Published: June 12, 2019

Announcing a CMRC conference in collaboration with SIMAGINE

January 7-11, 2020

Registration Fees (Including lunch & refreshments daily): $250/ faculty; $150/ non-OECD Country Residents & Students; Day rate of $50 available

The question of borders and the practice of bordering persist in a world destined for encounters and confrontations. This persistence today bears resemblance to long-standing legacies of coloniality, modernity, and globalization, but it also foregrounds new narratives, aesthetics, and politics of exclusion and dehumanization. Talk of walls, fortresses, boundaries, and deportation has never been a political or philosophical anomaly, but rather a reflection of a particularistic social imaginary, a linear compulsion of epistemic assumptions that sees the world through the logic of hierarchy, classification, difference, and ontological supremacy.

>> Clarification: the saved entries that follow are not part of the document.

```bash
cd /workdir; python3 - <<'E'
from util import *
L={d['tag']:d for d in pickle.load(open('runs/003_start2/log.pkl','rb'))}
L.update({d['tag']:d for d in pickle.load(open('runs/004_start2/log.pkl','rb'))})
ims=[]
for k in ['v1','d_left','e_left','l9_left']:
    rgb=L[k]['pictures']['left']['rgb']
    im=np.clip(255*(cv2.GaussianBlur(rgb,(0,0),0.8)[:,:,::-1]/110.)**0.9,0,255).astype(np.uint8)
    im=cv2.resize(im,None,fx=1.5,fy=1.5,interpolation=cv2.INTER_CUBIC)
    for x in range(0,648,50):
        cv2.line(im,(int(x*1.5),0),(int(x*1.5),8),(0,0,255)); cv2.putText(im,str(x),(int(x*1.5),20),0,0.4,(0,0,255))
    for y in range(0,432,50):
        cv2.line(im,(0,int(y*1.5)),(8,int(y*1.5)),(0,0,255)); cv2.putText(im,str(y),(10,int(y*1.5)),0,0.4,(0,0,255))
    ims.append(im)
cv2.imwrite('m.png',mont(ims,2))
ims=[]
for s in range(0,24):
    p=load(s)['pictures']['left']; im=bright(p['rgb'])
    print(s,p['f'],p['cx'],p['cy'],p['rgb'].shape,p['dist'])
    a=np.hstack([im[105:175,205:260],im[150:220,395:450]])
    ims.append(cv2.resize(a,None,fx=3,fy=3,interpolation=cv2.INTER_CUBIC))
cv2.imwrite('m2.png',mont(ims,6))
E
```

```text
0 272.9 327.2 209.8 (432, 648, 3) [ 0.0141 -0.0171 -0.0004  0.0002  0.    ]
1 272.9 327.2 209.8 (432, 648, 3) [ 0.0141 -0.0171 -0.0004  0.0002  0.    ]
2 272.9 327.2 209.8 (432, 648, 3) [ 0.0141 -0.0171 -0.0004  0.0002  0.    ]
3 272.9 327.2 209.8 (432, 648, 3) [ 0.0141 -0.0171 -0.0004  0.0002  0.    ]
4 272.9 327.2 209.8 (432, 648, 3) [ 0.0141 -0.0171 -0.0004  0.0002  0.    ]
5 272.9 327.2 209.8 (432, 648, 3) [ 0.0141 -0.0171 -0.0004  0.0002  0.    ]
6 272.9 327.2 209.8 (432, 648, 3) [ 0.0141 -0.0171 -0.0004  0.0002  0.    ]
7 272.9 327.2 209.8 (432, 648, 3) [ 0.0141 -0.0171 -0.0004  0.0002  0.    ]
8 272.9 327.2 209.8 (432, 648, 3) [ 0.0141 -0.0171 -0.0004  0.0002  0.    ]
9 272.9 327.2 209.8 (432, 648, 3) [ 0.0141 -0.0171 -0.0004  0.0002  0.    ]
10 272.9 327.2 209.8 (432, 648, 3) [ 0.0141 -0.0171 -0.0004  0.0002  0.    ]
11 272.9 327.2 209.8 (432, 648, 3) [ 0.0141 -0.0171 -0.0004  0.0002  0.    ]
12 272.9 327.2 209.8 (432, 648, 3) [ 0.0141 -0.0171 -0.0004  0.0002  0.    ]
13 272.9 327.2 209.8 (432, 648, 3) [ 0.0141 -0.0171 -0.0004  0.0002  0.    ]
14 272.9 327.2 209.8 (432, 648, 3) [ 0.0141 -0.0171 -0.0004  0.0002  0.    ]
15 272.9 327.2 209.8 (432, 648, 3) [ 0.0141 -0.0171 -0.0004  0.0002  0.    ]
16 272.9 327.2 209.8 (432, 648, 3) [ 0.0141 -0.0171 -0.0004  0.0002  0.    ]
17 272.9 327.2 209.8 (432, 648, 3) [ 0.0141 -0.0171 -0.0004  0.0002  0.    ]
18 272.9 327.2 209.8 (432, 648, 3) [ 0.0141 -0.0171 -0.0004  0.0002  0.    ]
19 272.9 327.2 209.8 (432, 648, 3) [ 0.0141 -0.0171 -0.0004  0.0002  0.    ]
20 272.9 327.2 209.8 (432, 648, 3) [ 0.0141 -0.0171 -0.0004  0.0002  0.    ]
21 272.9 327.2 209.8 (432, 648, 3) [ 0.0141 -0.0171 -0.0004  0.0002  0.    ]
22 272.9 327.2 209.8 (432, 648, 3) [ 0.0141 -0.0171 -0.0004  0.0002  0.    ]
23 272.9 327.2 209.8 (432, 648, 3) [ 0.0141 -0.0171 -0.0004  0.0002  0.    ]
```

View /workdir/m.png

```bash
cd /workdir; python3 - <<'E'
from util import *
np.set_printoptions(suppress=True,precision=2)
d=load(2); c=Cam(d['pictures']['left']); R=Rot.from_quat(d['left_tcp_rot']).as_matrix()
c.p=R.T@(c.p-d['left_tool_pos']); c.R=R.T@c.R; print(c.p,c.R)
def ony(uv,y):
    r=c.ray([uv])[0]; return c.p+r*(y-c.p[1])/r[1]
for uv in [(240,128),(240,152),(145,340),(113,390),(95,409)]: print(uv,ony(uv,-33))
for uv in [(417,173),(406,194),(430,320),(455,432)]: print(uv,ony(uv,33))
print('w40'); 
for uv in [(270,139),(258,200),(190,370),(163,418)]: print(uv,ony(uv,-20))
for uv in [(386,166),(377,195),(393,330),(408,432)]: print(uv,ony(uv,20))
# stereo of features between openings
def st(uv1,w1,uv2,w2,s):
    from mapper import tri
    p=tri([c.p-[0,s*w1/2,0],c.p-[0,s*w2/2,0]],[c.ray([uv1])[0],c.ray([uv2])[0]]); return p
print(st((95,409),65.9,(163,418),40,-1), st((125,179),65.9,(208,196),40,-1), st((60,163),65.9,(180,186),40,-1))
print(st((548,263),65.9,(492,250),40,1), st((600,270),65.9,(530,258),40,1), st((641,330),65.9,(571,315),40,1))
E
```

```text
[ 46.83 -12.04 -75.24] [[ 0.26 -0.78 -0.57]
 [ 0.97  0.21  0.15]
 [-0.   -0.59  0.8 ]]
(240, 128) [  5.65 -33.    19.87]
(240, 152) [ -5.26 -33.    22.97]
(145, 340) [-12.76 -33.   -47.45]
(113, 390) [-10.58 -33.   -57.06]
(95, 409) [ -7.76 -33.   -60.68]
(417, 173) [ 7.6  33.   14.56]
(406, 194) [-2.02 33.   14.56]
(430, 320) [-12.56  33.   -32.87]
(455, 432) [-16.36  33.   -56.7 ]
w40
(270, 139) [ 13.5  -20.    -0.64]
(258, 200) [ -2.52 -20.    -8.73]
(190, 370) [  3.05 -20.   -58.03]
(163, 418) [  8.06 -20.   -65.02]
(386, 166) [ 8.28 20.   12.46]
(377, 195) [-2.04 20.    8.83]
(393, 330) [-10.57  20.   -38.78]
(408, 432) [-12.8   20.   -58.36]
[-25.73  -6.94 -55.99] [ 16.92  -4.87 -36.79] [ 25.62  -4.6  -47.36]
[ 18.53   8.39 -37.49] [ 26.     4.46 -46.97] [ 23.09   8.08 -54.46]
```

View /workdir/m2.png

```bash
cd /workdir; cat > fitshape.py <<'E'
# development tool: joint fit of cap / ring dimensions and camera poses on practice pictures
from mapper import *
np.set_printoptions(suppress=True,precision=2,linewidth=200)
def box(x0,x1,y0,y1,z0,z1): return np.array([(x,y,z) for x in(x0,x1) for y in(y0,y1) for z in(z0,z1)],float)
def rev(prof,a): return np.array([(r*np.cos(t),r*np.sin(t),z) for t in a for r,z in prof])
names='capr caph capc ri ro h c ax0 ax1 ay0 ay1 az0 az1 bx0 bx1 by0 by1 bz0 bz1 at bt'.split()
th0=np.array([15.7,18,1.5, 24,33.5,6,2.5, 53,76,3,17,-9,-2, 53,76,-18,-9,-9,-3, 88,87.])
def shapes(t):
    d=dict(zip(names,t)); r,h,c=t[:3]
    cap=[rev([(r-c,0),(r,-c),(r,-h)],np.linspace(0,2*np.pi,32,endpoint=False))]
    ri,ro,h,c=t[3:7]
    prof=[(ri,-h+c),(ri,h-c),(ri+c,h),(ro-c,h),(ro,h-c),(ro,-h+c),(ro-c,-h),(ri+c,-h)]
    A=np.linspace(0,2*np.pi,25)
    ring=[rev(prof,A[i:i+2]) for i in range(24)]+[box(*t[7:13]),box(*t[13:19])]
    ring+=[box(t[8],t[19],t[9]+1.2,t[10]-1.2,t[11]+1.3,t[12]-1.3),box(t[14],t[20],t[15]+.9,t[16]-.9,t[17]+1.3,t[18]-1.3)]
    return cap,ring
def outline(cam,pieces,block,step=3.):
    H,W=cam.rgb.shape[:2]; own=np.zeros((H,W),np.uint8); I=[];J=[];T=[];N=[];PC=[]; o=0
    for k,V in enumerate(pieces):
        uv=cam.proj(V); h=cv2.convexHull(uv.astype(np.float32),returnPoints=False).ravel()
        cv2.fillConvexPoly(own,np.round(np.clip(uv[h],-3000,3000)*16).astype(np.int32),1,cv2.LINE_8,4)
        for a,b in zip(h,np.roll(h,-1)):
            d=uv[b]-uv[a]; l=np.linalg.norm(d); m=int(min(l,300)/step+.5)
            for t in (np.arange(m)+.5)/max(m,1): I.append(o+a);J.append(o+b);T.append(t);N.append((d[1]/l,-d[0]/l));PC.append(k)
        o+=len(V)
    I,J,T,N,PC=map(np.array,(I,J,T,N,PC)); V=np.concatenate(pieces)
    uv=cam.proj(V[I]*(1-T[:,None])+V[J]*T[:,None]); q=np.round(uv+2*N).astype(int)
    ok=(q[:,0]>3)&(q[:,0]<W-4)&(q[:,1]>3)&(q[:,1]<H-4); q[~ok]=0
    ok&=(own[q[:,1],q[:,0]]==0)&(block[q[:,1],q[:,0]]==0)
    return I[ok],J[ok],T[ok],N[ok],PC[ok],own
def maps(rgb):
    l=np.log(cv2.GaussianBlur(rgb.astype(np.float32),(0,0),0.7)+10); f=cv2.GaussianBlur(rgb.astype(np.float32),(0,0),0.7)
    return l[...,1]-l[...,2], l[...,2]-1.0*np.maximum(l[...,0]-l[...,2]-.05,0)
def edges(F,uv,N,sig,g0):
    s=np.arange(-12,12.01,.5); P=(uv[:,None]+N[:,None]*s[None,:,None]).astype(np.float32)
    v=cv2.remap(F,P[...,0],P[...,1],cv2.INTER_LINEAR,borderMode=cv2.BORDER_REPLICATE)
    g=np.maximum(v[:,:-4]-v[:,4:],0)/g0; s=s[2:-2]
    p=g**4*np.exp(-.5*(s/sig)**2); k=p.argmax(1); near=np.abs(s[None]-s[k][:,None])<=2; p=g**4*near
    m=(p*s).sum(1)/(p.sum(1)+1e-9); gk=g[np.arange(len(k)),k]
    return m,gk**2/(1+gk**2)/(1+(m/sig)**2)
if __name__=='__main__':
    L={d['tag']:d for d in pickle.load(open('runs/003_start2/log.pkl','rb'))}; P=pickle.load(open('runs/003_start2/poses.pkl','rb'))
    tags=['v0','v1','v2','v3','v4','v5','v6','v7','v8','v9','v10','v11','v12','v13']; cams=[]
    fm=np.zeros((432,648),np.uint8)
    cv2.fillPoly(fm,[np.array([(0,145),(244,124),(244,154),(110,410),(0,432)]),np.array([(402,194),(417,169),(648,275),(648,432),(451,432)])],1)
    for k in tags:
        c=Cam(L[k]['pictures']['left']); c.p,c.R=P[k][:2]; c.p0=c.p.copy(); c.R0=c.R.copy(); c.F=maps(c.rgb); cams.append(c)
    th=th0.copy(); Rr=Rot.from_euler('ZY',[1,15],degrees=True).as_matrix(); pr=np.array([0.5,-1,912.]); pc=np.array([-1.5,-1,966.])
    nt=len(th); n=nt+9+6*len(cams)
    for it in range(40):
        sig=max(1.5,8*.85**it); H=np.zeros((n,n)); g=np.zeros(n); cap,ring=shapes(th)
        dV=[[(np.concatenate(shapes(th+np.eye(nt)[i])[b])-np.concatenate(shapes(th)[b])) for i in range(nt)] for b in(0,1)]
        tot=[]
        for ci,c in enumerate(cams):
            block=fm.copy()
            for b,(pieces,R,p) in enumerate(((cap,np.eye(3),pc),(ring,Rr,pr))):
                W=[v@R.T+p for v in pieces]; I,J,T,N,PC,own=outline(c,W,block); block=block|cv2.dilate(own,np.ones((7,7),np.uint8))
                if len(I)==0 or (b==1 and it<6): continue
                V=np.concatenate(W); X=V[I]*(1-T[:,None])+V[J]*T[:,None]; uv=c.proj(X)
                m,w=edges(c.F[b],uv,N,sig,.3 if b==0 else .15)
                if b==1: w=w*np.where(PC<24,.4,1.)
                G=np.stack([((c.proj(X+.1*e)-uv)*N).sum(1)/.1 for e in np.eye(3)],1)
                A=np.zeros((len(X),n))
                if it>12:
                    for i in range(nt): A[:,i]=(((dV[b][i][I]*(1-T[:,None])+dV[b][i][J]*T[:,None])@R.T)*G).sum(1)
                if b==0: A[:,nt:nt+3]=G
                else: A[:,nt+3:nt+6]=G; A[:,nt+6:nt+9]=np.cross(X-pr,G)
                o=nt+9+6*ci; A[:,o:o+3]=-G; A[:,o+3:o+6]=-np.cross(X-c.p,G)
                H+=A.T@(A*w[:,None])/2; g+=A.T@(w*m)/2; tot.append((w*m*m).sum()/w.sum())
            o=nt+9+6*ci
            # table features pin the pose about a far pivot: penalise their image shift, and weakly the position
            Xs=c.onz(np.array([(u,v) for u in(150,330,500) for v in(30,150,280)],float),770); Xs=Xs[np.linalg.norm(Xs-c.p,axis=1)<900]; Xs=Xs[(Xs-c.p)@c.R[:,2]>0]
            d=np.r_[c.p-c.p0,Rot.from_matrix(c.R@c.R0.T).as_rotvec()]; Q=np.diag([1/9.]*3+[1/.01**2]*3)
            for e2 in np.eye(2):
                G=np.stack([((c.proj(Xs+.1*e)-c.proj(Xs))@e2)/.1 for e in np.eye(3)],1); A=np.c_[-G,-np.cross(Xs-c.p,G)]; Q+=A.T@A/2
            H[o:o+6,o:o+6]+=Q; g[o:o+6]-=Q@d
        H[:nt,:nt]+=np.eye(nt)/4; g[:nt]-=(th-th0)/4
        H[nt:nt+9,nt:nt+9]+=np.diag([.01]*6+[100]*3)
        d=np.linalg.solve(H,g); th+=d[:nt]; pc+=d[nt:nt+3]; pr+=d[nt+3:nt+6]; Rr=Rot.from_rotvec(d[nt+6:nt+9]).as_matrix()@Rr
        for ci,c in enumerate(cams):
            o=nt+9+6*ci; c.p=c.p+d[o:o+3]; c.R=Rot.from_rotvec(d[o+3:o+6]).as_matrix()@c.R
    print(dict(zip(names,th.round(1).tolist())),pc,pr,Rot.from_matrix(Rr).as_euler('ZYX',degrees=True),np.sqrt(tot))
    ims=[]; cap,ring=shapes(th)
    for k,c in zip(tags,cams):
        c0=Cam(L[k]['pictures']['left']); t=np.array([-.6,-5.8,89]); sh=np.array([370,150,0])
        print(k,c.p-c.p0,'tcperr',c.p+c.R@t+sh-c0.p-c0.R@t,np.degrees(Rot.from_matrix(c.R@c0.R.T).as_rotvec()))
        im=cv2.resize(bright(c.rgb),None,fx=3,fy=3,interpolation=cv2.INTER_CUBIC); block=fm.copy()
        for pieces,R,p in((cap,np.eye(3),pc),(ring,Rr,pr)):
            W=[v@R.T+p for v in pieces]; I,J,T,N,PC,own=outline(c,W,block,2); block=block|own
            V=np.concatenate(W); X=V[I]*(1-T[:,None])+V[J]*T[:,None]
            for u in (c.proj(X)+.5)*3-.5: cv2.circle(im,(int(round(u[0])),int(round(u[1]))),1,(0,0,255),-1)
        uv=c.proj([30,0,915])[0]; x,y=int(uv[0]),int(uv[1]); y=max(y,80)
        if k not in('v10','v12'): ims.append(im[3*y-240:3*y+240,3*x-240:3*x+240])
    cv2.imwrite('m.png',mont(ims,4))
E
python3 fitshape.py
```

This foreclosure is a widely shared and accepted social imaginary, as demonstrated in current scholarship in the critical humanities and social and political sciences: a foreclosure that has also defined institutions and disciplines of knowledge production which continue to marginalize other knowledge systems and intellectual traditions and refuse to acknowledge their viability and legitimacy in the academy. Disciplinary walls and intellectually demarcated canons within the Western and Westernized university in the Global North and South have generally produced narrow curricula and models of learning that reproduce selective systems of thought, discourses and practices.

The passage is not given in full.